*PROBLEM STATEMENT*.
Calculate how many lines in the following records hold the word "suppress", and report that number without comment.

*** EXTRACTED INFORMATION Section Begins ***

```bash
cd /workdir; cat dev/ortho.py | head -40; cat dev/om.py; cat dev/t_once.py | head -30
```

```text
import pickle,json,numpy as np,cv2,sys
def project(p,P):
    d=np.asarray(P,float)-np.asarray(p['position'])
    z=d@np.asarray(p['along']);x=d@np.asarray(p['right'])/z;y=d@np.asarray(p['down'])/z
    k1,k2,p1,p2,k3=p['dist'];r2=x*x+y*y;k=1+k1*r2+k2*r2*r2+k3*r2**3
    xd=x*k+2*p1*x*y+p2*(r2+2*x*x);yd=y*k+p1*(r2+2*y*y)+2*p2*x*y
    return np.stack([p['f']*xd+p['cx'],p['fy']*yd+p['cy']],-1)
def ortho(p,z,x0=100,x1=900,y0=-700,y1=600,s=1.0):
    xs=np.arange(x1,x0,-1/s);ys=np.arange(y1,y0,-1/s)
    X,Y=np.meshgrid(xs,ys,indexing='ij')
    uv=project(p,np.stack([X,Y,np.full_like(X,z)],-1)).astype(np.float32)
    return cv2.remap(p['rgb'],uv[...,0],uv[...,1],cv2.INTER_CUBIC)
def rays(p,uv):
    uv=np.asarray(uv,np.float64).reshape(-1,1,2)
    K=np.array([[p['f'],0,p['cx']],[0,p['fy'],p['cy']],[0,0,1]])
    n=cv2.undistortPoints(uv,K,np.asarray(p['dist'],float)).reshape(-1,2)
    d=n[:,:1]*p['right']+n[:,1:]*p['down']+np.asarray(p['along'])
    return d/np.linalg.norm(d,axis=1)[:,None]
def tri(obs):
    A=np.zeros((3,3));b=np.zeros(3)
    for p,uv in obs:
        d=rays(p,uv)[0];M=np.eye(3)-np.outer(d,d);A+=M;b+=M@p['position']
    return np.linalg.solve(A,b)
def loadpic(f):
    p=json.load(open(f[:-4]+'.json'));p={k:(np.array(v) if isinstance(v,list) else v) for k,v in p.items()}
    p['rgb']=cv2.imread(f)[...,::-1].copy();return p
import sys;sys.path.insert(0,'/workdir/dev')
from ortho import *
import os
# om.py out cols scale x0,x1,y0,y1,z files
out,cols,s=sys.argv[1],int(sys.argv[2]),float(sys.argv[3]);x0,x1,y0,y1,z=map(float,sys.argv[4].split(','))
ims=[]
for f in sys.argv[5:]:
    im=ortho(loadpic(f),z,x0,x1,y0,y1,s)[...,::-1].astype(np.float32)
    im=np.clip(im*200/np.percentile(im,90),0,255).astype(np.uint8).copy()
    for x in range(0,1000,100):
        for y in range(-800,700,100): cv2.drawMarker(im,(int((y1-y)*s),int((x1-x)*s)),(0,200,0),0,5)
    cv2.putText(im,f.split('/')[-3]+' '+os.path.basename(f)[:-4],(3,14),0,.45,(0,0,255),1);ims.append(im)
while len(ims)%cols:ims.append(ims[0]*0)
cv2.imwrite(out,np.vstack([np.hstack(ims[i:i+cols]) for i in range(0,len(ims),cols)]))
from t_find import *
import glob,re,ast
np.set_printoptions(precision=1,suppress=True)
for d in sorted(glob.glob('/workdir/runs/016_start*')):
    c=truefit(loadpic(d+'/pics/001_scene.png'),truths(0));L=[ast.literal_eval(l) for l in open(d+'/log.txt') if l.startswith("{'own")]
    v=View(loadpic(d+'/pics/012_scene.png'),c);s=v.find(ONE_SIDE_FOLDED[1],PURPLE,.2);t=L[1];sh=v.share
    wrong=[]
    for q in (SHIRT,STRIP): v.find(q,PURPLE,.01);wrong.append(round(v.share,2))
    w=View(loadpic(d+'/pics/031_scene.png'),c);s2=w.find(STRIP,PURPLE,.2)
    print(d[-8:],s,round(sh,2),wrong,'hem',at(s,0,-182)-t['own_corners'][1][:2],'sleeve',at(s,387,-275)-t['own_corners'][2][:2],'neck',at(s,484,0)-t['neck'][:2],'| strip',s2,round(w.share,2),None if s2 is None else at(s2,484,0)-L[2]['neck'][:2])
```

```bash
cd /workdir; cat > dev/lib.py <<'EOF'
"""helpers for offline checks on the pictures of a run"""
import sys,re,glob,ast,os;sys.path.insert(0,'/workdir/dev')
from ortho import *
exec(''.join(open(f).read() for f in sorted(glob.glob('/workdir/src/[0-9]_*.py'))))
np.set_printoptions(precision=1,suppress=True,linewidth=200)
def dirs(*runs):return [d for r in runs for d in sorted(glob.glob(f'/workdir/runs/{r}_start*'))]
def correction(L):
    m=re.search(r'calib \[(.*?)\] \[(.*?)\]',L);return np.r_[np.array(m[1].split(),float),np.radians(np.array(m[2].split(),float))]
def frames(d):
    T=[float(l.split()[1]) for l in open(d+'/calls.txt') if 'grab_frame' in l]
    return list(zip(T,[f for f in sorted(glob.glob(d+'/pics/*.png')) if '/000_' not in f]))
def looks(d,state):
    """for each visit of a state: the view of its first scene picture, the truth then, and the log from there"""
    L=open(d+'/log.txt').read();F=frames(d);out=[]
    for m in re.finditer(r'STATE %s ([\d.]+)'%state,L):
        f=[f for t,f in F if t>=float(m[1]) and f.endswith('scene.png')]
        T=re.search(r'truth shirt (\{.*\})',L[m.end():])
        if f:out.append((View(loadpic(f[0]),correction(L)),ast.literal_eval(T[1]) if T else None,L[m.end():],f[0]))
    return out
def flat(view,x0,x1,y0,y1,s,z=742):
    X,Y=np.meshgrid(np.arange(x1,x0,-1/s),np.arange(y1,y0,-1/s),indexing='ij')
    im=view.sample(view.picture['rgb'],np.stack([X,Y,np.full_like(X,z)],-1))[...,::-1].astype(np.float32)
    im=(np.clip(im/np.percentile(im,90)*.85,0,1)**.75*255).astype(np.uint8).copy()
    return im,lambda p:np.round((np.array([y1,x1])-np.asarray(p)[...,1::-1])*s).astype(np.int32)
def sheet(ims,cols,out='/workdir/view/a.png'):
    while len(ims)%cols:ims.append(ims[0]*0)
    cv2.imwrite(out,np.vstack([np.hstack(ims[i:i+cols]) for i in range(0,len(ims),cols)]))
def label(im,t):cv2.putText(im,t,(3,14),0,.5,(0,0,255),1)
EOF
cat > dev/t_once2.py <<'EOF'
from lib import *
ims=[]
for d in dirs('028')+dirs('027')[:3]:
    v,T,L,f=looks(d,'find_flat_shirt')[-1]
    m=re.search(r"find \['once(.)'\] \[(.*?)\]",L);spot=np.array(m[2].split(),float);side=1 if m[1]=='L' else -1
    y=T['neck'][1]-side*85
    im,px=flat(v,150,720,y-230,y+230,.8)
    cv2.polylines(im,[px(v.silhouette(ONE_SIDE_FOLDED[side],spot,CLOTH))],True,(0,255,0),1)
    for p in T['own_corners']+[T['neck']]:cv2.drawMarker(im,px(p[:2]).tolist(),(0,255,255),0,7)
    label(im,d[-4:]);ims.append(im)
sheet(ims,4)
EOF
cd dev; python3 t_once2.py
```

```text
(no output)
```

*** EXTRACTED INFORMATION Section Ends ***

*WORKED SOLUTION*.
2